Saya datang untuk menginspirasi mereka, namun justru saya yang terinspirasi. Saya banyak belajar dari adik-adik di Dusun Bara bahwasanya untuk menjadi cerdas tidak harus serba berkecukupan, namun dimulai dari tekad yang kuat untuk belajar. Saya pun terinspirasi dari Ibu Jannah, guru di sekolah itu, bahwa seorang pendidik sejogjanya harus punya semangat, cita-cita, serta ketulusan dari dalam hati yang paling dalam untuk mencerdaskan generasi tanpa memikirkan materi. Karena, di saat anak-anak bangsa yang telah kita didik meraih kesuksesan di masa depan, sebagai seorang guru, akan ada kebahagian tersendiri yang tumbuh di dalam hati yang tidak akan bisa digambarkan dengan kalimat-kalimat puitis apapun.
Seorang bijak mengatakan, Lebih Baik Menyalakan Lilin daripada Mengutuk Kegelapan. Inilah yang saya temukan setelah menghabiskan 4 hari di sana. Saya sering mendengar, masih banyak anak-anak Indonesia di berbagai pelosok daerah terpencil yang membutuhkan pendidikan yang layak, salah satunya adalah Dusun yang telah saya kunjungi, Dusun Bara. Namun, pemerintah masih acuh tak acuh tentang hal ini. Masyarakat pun hanya berpangku tangan menunggu keajaiban datang dari langit, bak hujan turun di kala terik. Berharap generasi kita bisa menjadi penerus yang dibanggakan di masa depan dengan hanya berpangku tangan.

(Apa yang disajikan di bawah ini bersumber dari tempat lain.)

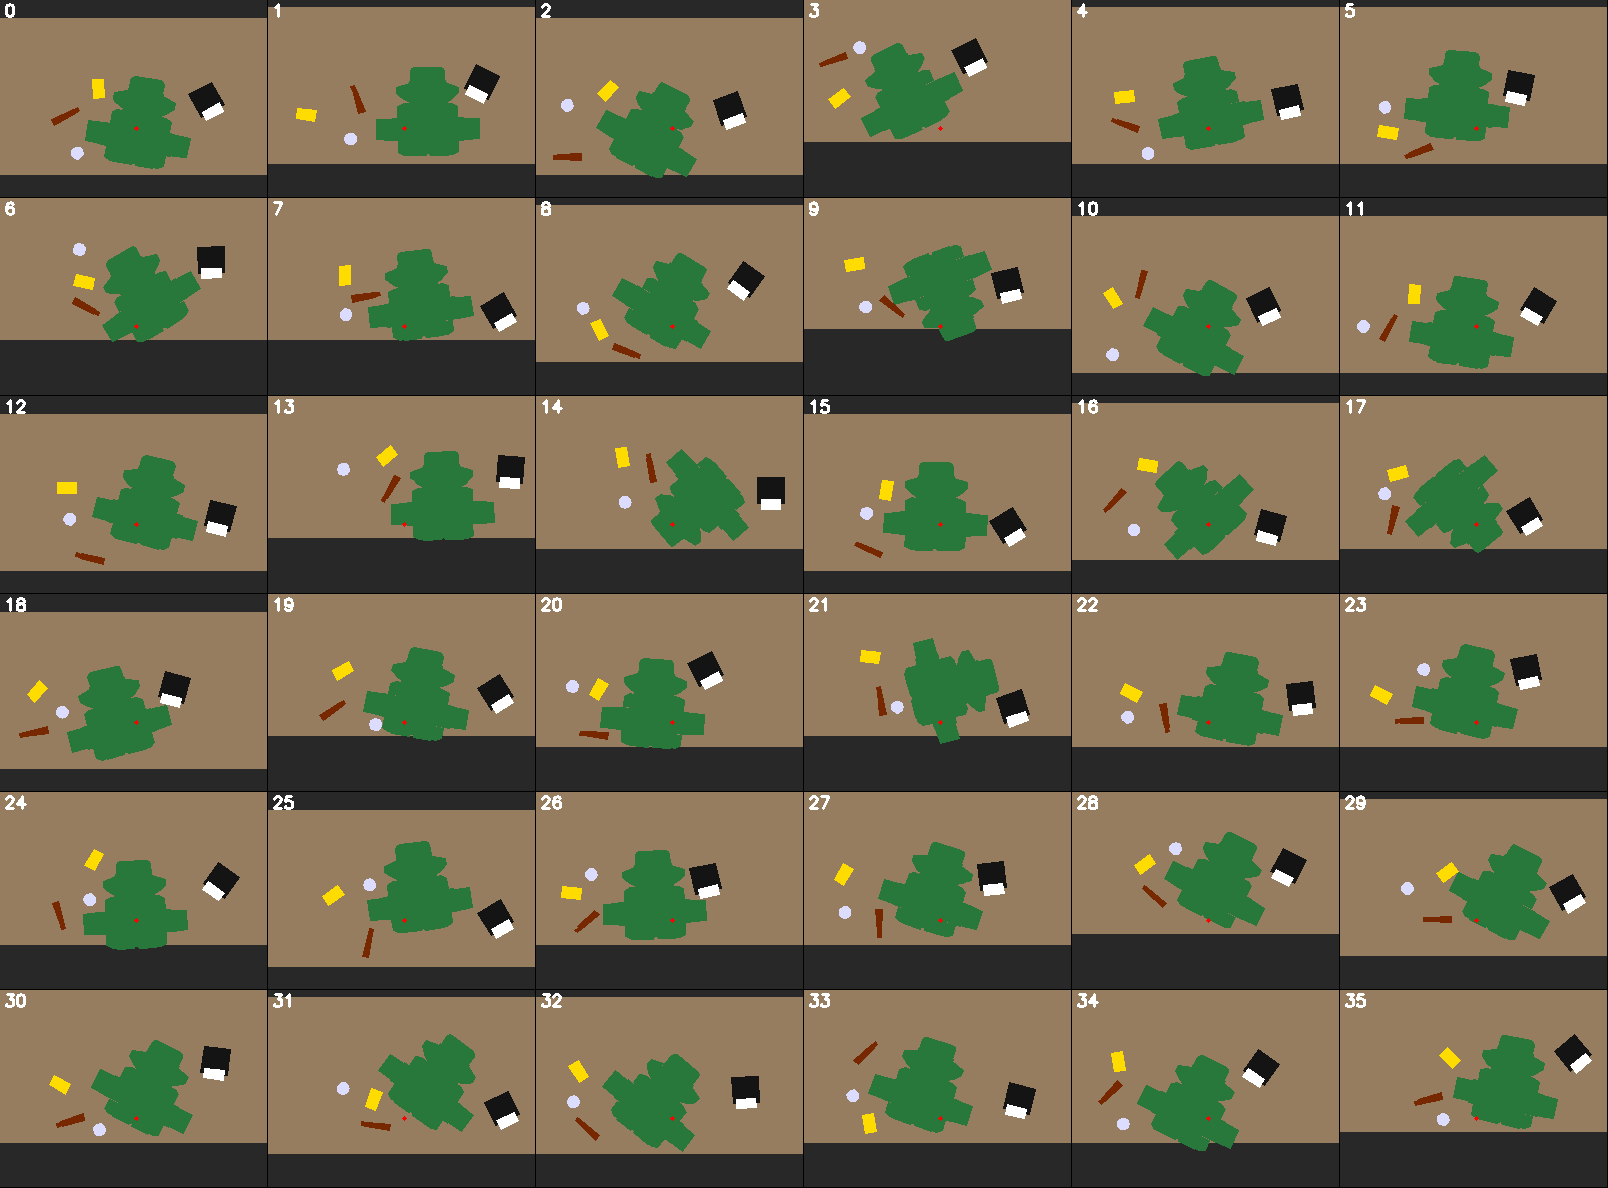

Sekali lagi Tidak! Hal itu tidak akan terjadi.. Oleh karenanya, menjadi salah satu relawan yang bisa berkontribusi dibidang pendidikan dan sosial setidaknya bisa memberikan secuil kebahagiaan untuk mereka dan meringankan beban yang mereka alami.
Dengan menjadi relawan di program SEJARA Koin Untuk Negeri (KUN) bisa membuka pikiran saya tentang arti kehidupan yang sebenarnya, saya belajar memahami perbedaan, saya belajar tentang ketulusan hati berbagi, berempati, dan tentu saja ini akan membentuk kepribadian yang lebih baik. Menjadi relawan memang butuh komitmen dalam diri sendiri untuk mengabdi dan berkontribusi dengan merelakan waktu, tenaga, pikiran, maupun materi untuk kehidupan anak bangsa menjadi lebih baik.
Terima kasih, Koin Untuk Negeri yang telah mengizinkan saya bergabung dan mengabdi menjadi seorang relawan. Terima Kasih adik-adik, ibu guru, dan masyarakat Dusun Bara. Salam Relawan!